Base camp on Lobuche East with Cholatse towering above |  <i>Tina Lacey</i>

How to get the most out of your Antarctica trip

Which Antarctica do you want to see? The one where you are surrounded by steep icebergs? The one with clumsy young penguins and playful seal pups? The one where the sun never sets? Or the one that the early polar pioneers set their foot on?

Antarctica is a bucket list destination of many, but to get the most out of your once-in-a-lifetime trip you have to answer one key question: which is the main reason you want to go to Antarctica?

“I want to see spectacular icebergs”

During the long winter months (April-October), the water around Antarctica freezes, expanding dramatically the size of the continent. Come spring and this ice starts to break up, creating the most spectacular ice sculptures and icebergs you can think of. November marks the beginning of the season promising you will get to experience Antarctica in its most pristine, ‘raw’ form. 

“I want to cross the Polar Circle”

Not all voyages to Antarctica cross the Antarctic Circle. At a latitude of 66°33’ degrees, this is the hemisphere’s northernmost limit where you can have 24 hours of continuous sunlight (21 December) or darkness (21 June). Given that the further south you go, the more sea ice you come across, try to travel later in the season for more favourable ice conditions.

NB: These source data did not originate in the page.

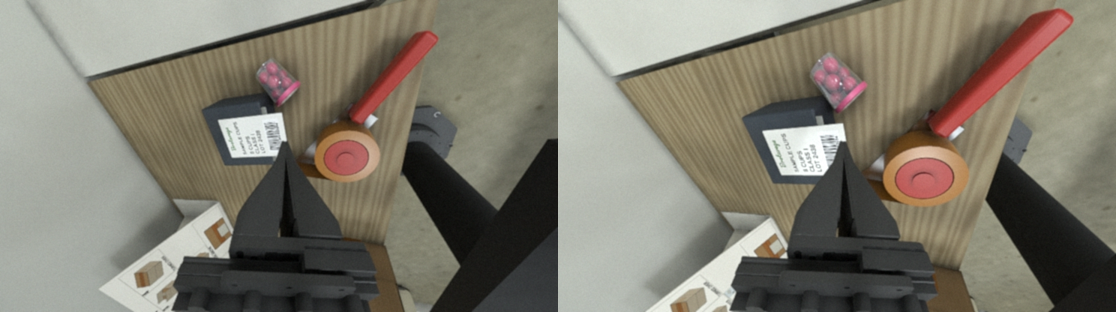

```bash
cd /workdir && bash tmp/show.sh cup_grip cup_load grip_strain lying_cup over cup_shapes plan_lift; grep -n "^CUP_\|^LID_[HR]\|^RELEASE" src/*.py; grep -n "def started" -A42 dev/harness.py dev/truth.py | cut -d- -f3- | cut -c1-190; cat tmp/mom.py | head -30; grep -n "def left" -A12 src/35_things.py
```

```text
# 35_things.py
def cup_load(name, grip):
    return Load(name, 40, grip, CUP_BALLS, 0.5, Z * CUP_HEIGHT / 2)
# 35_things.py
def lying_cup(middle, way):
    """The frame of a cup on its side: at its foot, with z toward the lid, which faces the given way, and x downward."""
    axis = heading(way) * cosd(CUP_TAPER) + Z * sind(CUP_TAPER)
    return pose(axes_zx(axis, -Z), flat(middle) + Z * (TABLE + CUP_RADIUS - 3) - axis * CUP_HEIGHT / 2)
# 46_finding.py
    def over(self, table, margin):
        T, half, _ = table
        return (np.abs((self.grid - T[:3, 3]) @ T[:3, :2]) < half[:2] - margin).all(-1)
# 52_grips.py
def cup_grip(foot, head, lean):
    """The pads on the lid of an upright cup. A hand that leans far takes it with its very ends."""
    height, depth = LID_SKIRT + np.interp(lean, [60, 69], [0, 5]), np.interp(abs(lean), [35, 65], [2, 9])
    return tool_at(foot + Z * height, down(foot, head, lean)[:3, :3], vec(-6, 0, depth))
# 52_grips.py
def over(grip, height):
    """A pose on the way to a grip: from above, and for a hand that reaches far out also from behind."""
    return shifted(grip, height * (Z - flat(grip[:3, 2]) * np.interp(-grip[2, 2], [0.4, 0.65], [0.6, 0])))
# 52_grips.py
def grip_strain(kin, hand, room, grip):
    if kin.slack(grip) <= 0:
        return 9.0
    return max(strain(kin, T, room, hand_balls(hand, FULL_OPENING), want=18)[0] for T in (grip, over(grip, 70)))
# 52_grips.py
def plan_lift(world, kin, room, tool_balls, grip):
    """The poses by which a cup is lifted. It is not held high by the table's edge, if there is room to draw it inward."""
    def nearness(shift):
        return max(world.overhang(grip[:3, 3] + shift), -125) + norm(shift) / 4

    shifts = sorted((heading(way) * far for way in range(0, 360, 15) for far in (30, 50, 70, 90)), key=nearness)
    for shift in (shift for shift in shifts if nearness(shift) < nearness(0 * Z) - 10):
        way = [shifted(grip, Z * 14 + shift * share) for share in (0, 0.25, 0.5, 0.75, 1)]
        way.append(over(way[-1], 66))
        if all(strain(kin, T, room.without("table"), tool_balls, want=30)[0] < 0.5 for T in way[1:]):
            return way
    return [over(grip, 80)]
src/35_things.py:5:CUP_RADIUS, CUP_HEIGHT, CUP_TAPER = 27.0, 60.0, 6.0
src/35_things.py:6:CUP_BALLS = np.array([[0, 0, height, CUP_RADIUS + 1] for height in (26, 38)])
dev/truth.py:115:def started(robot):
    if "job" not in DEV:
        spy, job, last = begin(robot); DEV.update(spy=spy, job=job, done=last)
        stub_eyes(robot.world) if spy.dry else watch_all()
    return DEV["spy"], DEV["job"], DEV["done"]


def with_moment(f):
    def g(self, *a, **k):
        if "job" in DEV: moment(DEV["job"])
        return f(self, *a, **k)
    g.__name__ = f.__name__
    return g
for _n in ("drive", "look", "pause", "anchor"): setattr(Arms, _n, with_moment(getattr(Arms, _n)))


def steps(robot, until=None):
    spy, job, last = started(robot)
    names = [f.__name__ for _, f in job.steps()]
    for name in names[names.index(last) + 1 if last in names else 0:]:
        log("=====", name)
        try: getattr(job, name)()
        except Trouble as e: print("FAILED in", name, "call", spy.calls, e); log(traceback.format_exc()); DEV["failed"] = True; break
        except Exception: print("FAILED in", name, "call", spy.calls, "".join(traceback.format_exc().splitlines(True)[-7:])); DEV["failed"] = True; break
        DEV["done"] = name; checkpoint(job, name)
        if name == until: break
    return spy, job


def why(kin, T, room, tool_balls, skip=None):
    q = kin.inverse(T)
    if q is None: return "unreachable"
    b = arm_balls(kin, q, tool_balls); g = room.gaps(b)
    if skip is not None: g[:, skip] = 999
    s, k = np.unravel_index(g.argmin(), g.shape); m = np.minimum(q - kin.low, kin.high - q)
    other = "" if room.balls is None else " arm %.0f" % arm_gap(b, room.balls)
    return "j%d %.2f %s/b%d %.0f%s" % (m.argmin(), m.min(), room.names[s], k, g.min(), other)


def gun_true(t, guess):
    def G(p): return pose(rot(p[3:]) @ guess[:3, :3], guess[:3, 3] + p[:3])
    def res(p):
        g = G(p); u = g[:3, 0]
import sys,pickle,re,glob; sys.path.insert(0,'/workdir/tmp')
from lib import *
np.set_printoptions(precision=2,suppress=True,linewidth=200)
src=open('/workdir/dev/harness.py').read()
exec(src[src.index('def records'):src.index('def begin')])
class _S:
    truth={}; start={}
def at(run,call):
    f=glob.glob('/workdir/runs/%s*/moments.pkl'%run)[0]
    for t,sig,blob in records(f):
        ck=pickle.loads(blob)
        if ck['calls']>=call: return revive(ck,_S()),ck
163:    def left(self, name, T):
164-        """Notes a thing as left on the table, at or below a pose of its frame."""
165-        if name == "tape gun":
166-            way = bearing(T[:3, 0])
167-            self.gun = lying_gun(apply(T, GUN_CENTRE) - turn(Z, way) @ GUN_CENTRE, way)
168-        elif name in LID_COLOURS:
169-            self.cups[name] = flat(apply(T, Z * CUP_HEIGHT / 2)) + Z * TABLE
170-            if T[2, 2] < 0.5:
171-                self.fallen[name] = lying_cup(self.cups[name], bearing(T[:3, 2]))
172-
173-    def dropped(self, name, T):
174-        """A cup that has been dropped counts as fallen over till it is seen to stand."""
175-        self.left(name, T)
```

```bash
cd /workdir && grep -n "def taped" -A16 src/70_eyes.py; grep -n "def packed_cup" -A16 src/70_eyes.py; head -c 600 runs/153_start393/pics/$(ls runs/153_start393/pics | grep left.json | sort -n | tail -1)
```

“I want to see penguins in action”

With 17 different species of penguin found on the sub-Antarctic Islands and the Antarctic Peninsula, sightings are guaranteed throughout the season. But if you want to see the animals in full swing visit in January and early February: most species lay their eggs in early spring, so as penguin chicks begin hatching and their parents head to the water in search of food for the young ones, you will see the colonies at their busiest.

“I want to make as many landings as possible”

All travellers to Antarctica want to spend as much time on shore as possible – but this is the world’s coldest and windiest continent, so all landings and excursions are subject to weather conditions. To maximise your chances, avoid going too early in the season: as summer progresses, bays will be free of snow, more landing sites will be accessible and the lack of ice will allow for easier exploration.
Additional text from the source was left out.